Me llama la madre de Laura. Acaba de recibir el resultado del análisis que le han hecho a Laura en la clínica: negativo. No es portadora del virus del sida.
Esa palabra —negativo— lo cambia todo. Y no cambia nada, al mismo tiempo: Laura debía de estar convencida de que se había contagiado, de que estaba enferma. Tal vez hasta lo hubiese deseado en algunos momentos. Puesto que la muerte tiene que llegar, mejor que venga de la mano de quien queremos o creemos querer.
*
Laura está en un pasillo de la clínica. Me llama, me dice que no puede más, que va a salir, a volver conmigo, que nos querremos como antes. Yo callo, estoy ausente; luego le digo que me he enterado del resultado del análisis, que ha perdido todo poder sobre mí, que es como si ya no existiese. Rompe a llorar, habla a trompicones:
—O sea que ya está, han ganado, tu madre y todos los demás, me llegan cincuenta millones de toneladas de odio que recorren las líneas de teléfono, estoy inmovilizada contra el suelo. ¡Cómo querrás a la próxima, por no ser como yo! La vas a querer con locura, ¿sabes?, todas las pesadillas que provoco ahora no volverán a repetirse, valgo más que eso, soy guapa. ¡Y sólo los dioses saben lo que te quiero! ¡Te quiero más que a la verdad!
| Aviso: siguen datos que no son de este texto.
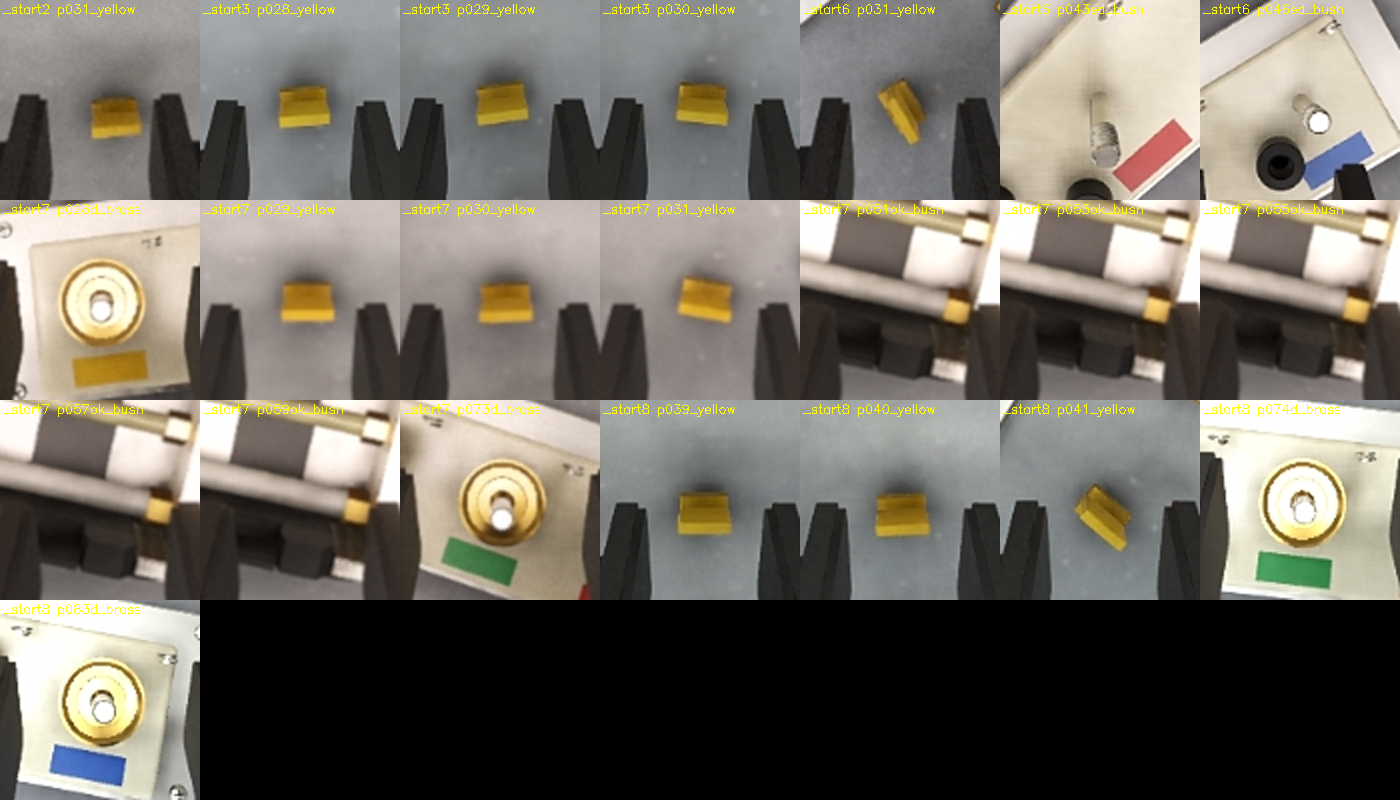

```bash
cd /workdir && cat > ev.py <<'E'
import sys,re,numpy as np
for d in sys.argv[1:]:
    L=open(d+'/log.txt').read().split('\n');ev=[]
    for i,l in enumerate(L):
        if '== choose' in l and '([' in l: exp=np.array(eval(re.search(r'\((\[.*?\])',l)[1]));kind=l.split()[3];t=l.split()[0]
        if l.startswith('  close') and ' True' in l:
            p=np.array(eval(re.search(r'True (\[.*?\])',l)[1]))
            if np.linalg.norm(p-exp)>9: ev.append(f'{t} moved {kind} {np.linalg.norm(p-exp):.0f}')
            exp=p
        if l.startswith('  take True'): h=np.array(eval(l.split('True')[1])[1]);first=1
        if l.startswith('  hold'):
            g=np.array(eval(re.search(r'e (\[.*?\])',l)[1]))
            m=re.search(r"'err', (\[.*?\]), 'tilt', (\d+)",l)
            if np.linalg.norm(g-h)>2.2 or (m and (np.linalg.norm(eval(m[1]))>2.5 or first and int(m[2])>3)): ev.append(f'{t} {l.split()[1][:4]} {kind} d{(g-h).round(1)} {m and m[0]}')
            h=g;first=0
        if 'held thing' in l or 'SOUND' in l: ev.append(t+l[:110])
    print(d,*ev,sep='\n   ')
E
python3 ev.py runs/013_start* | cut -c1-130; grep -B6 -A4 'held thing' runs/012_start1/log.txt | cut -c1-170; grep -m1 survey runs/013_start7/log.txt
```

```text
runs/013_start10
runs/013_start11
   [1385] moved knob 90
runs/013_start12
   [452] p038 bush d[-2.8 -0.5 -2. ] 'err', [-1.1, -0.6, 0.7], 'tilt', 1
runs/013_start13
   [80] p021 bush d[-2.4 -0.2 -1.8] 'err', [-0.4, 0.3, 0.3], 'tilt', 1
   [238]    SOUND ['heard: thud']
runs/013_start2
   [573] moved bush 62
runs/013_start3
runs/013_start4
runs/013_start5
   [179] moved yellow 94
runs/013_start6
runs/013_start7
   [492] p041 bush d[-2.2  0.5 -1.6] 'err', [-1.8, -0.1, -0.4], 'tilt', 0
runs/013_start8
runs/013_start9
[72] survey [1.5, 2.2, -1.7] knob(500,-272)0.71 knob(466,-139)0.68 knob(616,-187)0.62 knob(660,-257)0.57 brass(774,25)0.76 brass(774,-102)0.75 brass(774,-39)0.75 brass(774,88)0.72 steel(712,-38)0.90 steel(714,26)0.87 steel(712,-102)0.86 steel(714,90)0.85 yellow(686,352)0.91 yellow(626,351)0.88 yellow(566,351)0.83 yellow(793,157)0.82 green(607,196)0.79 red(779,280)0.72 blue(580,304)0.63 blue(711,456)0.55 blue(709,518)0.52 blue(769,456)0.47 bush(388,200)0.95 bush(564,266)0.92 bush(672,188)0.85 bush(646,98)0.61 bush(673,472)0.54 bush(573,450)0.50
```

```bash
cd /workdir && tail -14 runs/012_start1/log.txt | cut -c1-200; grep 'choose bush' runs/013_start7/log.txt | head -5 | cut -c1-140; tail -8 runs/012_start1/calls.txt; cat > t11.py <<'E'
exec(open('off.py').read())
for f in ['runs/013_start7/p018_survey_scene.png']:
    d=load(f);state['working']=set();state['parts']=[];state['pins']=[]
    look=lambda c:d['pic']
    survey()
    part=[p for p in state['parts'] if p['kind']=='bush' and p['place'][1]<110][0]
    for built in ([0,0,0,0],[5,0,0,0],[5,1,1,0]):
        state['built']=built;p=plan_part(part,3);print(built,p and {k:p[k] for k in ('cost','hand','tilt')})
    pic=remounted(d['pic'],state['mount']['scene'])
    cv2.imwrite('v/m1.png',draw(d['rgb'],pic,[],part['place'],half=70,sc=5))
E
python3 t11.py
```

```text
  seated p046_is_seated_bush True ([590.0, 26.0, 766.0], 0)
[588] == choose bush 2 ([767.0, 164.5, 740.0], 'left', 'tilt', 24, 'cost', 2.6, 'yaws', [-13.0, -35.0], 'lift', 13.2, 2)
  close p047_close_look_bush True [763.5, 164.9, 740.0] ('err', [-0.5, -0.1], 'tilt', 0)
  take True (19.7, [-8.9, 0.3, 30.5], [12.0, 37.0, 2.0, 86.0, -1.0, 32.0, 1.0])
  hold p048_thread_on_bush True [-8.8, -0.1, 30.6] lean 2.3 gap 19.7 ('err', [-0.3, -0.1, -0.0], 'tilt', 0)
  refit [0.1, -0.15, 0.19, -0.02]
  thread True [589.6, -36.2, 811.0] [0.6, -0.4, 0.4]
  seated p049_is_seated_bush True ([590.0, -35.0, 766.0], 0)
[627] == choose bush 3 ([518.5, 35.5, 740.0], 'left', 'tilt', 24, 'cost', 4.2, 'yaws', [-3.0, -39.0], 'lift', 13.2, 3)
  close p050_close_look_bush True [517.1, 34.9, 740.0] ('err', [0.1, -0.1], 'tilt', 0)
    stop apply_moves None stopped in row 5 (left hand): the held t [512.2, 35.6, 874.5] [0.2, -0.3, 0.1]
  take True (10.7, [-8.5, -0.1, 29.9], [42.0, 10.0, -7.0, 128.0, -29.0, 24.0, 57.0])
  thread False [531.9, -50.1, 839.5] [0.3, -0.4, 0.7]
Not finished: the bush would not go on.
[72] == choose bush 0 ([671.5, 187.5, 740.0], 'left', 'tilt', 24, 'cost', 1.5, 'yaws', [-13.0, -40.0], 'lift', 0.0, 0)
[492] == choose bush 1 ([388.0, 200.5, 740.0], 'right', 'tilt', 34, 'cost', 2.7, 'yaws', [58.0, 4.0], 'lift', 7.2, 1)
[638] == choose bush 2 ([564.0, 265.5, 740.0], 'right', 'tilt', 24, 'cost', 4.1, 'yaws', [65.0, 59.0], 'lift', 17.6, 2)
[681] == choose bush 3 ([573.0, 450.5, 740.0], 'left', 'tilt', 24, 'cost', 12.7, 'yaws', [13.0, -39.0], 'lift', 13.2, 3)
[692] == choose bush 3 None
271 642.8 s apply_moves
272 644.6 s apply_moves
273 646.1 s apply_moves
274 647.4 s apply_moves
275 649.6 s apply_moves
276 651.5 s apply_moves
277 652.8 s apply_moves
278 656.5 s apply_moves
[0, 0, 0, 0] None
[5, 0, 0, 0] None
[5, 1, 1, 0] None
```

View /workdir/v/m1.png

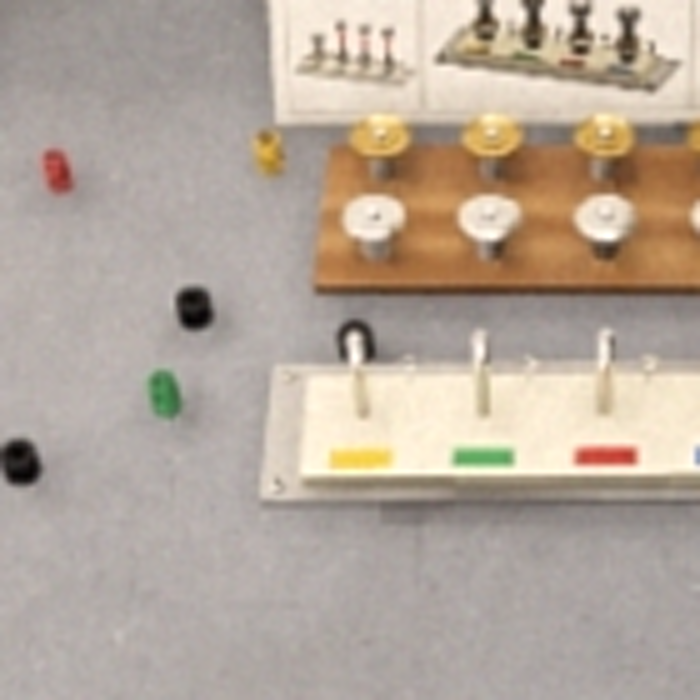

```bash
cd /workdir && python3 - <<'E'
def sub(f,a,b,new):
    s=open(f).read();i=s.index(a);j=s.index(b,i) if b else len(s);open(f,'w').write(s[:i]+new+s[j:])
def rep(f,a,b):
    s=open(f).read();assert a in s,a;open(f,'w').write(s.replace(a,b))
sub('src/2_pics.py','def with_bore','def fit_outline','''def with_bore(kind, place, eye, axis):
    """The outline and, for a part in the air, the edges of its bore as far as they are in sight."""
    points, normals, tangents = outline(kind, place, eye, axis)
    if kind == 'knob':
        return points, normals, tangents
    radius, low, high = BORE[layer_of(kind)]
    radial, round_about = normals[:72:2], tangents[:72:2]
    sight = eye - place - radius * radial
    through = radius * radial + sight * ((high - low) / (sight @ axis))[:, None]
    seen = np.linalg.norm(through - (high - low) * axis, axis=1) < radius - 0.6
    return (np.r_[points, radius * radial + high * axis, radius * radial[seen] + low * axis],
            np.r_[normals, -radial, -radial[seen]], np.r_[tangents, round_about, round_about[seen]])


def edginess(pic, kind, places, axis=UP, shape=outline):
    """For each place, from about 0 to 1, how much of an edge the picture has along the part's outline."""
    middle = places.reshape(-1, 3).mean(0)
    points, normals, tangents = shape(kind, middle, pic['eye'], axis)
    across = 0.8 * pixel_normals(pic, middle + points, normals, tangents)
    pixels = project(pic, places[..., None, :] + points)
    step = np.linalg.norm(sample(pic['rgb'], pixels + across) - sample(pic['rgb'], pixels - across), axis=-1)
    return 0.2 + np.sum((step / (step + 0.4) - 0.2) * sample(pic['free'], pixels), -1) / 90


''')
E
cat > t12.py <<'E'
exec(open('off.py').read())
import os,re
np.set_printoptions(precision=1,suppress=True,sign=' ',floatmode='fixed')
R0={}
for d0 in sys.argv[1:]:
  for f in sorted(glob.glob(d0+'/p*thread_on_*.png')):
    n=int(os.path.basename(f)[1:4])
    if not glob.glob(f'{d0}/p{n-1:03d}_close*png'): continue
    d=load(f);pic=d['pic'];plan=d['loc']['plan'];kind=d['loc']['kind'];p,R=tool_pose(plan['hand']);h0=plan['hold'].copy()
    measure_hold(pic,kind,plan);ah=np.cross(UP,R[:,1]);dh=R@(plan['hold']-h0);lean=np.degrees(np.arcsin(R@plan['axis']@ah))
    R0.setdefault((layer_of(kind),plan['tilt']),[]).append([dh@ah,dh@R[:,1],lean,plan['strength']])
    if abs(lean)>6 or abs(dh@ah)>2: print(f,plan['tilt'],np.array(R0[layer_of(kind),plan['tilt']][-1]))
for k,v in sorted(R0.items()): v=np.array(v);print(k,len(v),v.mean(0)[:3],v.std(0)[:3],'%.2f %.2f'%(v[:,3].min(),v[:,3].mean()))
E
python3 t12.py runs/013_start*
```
Grita la última frase. Oigo ruidos de forcejeo por el auricular, que queda colgando del cable, y más gritos de Laura que van alejándose.
La llevan al segundo piso, a la sección de encerrados.
*
Voy de farmacia en farmacia comprando jeringas para insulina. Desnudo de cintura para arriba, ante el espejo, repito cien veces los mismos gestos: clavar la aguja en la vena, en la parte interior del codo izquierdo, tirar del émbolo para aspirar la sangre hacia el interior de la jeringa, retirar la aguja de la vena. Luego, blandiendo la jeringa como un arma blanca, con el brazo extendido, amenazo a mi imagen en el espejo como si lo que tengo delante no fuese mi propio cuerpo, sino el de Pierre Aton o el de otro hermano de Heliópolis.
—Voy a meterte en las venas mi sangre envenenada y vas a palmarla poco a poco, como mereces —digo, apretando los dientes.
*
Laura ha salido de la clínica. Han pasado los días. Me ha llamado varias veces. No quiero contestarle.
Una mañana, estoy reunido en casa con un equipo de filmación para preparar un clip. Suena el teléfono, lo coge el ayudante de realización y me dice que es Laura. Le digo por señas que no estoy y escucho por el auricular auxiliar.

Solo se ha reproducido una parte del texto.